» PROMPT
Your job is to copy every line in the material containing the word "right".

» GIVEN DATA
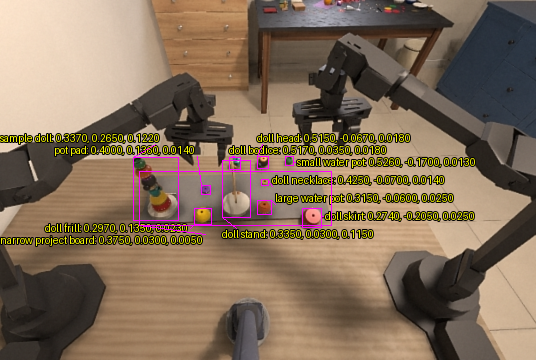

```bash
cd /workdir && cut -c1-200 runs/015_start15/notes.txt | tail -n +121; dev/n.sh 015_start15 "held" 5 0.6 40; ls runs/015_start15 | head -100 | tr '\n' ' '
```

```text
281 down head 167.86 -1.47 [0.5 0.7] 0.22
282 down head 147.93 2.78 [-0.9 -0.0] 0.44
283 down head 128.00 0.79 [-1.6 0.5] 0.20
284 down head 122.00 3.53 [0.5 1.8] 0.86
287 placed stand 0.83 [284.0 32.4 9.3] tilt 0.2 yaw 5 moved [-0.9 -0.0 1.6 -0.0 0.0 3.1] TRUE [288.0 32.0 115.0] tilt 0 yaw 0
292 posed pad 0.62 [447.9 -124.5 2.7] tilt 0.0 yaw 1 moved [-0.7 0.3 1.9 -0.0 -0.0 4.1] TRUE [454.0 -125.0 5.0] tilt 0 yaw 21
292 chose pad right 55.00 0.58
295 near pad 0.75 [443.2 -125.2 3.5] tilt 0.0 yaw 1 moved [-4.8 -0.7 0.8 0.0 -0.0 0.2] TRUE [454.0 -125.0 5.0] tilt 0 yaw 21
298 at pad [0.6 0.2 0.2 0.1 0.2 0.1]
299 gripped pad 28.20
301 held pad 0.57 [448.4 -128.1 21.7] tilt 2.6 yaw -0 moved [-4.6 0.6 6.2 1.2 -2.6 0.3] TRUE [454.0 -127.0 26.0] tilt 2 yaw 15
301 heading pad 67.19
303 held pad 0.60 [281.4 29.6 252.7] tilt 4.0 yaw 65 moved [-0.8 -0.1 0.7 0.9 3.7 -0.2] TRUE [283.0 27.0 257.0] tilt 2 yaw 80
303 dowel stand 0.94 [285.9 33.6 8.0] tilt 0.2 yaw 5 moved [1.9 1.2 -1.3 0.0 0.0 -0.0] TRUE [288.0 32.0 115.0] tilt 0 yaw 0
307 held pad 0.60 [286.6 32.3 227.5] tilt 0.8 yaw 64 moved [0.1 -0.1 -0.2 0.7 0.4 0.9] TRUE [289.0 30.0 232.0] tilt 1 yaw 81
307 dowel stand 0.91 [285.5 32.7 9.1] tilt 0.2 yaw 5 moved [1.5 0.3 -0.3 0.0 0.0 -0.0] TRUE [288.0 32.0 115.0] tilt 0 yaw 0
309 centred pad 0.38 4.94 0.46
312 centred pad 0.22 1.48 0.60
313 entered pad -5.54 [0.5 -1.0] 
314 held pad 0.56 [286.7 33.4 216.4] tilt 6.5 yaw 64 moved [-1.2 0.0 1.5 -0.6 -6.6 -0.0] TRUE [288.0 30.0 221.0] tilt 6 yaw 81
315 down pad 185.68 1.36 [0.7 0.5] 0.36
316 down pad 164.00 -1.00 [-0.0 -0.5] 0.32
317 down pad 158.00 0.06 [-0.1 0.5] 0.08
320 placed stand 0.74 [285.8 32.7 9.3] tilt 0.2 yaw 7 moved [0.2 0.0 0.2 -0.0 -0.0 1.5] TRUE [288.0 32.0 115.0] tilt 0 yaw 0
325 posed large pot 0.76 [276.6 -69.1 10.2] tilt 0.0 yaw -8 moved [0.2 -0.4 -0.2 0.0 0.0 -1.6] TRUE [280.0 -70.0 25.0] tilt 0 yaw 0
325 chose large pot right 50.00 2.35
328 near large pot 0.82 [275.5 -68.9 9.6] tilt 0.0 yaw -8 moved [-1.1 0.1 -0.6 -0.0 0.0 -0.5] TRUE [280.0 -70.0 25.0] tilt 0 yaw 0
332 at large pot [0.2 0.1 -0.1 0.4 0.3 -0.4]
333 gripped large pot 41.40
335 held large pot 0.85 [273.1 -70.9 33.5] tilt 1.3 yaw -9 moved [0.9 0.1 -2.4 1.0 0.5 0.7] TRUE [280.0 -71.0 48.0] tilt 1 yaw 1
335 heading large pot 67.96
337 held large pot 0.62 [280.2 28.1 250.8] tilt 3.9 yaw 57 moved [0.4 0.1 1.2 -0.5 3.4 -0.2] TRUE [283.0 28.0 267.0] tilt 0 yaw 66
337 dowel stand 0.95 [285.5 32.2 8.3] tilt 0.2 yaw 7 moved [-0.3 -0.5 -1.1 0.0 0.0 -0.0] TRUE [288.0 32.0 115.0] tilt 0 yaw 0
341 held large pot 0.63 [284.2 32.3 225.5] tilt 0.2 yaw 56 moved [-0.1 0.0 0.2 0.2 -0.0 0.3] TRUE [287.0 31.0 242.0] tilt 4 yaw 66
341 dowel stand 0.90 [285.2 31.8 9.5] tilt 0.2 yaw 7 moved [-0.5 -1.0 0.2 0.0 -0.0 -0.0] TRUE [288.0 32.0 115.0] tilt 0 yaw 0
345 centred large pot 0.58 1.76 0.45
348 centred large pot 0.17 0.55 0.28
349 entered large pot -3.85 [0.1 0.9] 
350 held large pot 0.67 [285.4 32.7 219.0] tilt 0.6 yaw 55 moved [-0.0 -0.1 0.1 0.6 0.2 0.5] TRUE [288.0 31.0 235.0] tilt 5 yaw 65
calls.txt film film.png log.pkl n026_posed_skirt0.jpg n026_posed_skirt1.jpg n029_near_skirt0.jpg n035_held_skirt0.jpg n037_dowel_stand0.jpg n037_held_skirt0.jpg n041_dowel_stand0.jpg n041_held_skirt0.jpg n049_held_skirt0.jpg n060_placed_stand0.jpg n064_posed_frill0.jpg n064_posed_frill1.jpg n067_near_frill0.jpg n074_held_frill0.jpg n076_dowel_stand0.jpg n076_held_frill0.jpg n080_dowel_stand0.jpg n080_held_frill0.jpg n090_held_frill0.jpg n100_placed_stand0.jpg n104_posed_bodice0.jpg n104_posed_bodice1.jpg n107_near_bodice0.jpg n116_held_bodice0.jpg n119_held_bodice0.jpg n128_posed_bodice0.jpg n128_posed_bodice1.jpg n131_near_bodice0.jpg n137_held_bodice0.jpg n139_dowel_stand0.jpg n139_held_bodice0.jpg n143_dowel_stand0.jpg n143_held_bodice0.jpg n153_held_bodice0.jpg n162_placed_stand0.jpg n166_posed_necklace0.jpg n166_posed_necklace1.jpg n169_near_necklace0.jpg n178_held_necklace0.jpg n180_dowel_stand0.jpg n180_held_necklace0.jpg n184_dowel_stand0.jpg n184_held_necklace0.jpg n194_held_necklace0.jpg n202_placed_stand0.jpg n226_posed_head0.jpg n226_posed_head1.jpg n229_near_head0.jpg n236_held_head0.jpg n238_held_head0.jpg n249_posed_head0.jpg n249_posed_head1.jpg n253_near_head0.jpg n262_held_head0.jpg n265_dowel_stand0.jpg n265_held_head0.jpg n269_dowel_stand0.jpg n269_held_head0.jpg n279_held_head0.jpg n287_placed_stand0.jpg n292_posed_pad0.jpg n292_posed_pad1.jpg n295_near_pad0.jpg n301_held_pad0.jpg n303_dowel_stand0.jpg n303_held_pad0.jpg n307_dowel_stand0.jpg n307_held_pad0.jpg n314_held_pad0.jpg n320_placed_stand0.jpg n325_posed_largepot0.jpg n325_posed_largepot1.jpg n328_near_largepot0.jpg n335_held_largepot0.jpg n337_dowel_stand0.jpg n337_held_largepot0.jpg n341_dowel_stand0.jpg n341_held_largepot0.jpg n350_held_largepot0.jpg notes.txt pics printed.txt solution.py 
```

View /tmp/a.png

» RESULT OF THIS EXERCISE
292 chose pad right 55.00 0.58
325 chose large pot right 50.00 2.35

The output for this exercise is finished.